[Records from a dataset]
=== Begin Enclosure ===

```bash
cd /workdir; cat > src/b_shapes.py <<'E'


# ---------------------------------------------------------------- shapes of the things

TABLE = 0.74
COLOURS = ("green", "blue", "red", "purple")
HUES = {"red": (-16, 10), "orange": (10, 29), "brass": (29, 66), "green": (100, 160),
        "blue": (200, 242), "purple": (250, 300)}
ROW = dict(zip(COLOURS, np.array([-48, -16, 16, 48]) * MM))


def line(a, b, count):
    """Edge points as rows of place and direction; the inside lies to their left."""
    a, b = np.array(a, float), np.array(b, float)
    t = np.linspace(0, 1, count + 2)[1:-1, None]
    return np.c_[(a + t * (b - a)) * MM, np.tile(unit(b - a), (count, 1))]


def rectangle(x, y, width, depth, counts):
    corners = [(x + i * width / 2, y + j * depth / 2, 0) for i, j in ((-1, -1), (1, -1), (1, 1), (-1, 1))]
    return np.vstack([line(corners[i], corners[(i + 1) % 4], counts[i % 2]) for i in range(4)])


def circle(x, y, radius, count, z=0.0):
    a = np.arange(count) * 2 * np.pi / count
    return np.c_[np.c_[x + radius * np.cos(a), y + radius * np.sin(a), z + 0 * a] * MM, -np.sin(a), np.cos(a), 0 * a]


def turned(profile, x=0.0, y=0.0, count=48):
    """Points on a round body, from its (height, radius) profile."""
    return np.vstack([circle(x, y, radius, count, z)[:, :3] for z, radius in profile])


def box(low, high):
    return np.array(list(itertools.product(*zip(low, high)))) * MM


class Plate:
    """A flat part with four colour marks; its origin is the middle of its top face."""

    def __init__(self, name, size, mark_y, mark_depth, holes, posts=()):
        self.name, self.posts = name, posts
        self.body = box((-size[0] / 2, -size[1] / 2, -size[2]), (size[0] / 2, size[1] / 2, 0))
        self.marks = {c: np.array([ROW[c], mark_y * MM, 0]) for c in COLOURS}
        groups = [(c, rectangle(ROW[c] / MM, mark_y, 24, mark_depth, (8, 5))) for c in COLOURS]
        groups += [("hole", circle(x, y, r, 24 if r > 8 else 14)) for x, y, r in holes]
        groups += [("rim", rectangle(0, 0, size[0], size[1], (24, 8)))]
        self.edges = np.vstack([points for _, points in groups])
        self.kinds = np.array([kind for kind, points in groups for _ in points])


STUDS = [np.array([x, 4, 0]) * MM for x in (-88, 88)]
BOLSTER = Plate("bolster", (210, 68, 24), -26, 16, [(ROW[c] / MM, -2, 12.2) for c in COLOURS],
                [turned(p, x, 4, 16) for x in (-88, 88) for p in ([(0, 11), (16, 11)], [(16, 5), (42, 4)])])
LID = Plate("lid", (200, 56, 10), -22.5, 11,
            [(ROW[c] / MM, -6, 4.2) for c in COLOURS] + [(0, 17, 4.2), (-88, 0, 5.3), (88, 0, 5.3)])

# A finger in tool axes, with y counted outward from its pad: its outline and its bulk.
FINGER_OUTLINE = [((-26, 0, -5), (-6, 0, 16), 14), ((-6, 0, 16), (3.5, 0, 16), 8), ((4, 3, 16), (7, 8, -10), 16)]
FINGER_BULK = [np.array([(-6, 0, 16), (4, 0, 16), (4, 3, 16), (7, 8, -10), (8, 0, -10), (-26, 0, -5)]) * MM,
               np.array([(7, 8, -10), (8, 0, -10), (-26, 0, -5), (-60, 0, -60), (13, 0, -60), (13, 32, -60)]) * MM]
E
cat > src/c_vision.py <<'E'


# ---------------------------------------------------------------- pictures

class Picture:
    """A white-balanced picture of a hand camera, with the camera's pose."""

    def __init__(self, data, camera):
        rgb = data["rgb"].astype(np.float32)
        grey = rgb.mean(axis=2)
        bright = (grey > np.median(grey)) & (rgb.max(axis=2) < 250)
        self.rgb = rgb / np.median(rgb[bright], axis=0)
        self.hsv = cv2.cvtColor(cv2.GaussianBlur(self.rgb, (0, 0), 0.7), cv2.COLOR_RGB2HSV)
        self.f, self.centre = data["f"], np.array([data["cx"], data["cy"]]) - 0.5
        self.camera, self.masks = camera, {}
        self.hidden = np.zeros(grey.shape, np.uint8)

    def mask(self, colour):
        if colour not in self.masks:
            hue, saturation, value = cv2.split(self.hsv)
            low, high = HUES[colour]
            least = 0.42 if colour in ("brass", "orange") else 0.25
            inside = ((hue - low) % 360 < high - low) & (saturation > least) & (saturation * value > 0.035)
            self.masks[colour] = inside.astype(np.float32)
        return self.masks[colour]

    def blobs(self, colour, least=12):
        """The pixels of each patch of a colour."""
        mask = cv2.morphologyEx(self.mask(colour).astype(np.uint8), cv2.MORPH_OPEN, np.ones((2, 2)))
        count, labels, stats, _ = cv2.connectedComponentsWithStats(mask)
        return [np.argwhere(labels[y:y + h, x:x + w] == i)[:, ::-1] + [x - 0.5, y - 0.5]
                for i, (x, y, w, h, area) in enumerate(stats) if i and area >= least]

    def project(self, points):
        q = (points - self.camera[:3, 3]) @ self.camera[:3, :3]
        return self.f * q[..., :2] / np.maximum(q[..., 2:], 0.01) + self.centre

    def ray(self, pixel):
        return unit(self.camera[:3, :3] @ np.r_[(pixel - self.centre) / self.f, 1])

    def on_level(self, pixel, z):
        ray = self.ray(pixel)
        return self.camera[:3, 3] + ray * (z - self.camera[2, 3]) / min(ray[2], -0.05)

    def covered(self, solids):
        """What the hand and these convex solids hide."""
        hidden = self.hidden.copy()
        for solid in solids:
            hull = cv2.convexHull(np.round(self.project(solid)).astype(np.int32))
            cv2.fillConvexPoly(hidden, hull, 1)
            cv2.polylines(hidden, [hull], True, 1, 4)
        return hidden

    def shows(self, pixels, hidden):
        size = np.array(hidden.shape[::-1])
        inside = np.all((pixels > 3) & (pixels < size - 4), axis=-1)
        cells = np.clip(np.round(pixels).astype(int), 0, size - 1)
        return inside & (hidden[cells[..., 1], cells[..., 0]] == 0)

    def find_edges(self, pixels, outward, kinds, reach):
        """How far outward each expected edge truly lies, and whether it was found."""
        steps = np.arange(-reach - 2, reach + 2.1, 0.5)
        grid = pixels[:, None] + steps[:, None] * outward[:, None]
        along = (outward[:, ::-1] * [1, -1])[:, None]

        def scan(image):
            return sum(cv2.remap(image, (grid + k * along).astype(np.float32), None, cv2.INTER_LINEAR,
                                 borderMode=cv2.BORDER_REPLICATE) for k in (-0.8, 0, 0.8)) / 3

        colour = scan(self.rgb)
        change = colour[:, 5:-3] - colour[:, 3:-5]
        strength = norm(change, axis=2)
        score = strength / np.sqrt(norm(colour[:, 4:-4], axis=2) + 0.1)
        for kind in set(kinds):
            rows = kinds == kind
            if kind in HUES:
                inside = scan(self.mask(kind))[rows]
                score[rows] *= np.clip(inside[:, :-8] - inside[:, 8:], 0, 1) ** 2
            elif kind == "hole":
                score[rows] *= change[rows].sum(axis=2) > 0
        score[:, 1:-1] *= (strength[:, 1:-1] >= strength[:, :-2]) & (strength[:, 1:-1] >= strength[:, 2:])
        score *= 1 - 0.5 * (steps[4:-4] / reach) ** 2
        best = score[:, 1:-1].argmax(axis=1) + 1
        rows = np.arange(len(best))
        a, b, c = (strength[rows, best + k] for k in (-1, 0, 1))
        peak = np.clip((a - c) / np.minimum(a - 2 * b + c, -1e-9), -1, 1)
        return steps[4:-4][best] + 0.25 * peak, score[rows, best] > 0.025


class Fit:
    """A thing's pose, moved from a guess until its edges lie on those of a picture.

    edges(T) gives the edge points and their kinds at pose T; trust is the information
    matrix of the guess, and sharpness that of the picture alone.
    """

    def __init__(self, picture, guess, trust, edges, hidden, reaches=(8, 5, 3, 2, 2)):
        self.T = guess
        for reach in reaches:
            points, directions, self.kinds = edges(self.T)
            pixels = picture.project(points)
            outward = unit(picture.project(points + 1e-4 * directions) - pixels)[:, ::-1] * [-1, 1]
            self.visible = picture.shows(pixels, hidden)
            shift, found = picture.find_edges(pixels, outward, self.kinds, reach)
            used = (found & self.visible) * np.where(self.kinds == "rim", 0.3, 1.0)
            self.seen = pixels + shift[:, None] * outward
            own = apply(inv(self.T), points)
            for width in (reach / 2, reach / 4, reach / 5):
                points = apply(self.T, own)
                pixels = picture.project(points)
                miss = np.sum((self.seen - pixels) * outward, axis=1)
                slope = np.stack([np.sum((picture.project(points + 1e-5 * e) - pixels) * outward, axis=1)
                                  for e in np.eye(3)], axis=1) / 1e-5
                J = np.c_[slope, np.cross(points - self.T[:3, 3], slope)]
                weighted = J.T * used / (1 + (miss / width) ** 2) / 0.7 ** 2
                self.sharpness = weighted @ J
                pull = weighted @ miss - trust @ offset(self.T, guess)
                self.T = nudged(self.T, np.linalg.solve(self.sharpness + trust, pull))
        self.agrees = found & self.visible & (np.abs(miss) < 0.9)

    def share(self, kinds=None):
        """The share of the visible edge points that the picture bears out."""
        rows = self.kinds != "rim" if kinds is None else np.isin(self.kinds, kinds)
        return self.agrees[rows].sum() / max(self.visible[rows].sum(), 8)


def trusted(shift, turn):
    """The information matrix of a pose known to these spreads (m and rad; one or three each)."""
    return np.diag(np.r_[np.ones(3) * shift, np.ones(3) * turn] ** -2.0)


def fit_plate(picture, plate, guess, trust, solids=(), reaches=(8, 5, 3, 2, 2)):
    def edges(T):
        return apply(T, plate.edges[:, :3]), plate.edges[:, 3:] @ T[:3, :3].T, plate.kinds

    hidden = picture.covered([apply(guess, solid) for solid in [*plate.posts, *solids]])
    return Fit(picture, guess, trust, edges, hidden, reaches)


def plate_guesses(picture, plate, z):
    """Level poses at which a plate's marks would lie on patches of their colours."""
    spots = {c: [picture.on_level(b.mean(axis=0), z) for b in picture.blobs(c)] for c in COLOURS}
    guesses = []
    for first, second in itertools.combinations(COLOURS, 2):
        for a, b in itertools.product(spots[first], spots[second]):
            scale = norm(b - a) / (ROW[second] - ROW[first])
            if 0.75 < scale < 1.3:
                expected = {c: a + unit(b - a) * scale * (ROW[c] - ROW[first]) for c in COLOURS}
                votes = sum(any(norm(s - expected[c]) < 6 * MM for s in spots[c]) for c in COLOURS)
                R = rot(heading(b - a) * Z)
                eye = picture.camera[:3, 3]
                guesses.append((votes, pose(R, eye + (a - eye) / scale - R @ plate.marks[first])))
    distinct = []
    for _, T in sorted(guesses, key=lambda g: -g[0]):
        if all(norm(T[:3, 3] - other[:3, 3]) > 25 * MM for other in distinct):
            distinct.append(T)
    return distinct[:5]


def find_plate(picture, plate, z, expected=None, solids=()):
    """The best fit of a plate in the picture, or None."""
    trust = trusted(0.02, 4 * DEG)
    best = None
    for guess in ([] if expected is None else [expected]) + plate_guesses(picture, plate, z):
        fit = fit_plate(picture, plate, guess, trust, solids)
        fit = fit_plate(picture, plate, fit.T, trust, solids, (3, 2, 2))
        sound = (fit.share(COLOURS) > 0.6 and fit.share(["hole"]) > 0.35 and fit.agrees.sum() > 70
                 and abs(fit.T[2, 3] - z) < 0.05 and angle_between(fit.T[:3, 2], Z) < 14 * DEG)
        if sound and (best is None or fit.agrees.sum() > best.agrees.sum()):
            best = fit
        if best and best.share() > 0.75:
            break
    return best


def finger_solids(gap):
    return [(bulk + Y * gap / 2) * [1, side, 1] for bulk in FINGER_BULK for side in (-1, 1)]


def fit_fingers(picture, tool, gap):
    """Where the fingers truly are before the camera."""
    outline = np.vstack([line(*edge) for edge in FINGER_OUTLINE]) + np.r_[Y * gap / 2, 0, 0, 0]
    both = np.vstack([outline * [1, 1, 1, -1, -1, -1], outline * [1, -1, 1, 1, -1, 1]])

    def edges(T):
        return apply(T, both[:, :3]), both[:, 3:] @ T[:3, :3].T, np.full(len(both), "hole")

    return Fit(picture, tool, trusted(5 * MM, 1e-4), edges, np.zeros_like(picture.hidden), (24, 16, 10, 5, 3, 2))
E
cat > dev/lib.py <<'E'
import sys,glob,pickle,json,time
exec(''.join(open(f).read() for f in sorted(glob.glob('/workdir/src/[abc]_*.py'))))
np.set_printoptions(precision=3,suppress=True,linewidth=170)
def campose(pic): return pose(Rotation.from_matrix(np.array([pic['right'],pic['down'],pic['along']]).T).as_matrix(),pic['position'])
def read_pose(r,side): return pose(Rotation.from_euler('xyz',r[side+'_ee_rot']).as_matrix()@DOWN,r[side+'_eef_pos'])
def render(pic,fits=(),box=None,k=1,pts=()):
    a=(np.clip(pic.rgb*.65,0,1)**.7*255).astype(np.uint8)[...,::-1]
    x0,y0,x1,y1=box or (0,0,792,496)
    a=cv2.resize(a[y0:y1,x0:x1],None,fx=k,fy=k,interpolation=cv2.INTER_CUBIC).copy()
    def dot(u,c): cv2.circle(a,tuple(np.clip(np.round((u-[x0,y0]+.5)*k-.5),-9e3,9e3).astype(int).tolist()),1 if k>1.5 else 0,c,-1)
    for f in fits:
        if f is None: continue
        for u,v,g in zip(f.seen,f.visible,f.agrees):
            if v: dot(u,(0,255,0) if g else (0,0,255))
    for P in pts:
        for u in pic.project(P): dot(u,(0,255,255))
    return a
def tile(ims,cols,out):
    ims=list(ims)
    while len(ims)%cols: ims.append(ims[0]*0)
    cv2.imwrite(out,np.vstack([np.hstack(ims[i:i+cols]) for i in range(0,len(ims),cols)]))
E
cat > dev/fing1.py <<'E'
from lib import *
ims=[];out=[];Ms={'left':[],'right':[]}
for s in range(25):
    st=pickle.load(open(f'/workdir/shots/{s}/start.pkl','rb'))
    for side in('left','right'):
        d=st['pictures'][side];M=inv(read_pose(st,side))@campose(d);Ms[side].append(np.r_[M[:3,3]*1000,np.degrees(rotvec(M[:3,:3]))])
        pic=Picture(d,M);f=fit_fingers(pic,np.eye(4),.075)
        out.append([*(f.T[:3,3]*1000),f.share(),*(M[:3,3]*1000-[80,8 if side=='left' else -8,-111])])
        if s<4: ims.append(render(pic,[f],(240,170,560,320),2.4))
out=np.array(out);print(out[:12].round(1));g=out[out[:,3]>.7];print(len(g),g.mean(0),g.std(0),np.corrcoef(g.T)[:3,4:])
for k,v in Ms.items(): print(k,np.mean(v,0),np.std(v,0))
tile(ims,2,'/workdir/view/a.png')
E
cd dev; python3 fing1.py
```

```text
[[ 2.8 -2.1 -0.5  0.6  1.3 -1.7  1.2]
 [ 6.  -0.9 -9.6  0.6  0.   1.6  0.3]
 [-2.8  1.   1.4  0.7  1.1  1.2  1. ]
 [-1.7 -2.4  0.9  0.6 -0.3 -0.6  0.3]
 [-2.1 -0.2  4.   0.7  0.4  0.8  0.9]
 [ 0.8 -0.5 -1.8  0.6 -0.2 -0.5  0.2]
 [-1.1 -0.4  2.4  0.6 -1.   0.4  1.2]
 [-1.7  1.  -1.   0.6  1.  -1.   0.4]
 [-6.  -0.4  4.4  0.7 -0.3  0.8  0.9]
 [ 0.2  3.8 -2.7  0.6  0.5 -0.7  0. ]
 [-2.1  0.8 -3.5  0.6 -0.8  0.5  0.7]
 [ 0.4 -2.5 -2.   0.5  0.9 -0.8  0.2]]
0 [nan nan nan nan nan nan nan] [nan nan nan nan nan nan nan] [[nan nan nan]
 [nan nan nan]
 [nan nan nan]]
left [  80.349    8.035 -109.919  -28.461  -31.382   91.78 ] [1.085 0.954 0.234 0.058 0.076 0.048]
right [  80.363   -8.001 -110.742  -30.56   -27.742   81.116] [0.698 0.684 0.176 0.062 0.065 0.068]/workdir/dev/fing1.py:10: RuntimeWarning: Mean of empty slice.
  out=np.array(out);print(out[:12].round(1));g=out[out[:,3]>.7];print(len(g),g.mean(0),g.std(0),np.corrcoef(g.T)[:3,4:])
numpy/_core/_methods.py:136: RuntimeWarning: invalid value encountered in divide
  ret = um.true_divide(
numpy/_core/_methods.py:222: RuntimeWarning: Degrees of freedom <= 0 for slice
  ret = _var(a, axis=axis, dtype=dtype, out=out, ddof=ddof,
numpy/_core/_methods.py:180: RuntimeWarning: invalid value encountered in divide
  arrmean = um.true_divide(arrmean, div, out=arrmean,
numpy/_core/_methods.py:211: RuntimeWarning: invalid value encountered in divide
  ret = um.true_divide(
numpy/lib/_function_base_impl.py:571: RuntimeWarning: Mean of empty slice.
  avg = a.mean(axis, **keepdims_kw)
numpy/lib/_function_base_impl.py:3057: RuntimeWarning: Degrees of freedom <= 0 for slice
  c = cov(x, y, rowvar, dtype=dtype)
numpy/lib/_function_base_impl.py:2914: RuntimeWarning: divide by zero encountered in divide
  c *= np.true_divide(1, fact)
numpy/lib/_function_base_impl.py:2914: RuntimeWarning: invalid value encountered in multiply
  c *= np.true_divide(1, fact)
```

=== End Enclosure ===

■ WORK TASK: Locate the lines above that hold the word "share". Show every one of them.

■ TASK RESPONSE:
    def share(self, kinds=None):
        """The share of the visible edge points that the picture bears out."""
        sound = (fit.share(COLOURS) > 0.6 and fit.share(["hole"]) > 0.35 and fit.agrees.sum() > 70
        if best and best.share() > 0.75:
        out.append([*(f.T[:3,3]*1000),f.share(),*(M[:3,3]*1000-[80,8 if side=='left' else -8,-111])])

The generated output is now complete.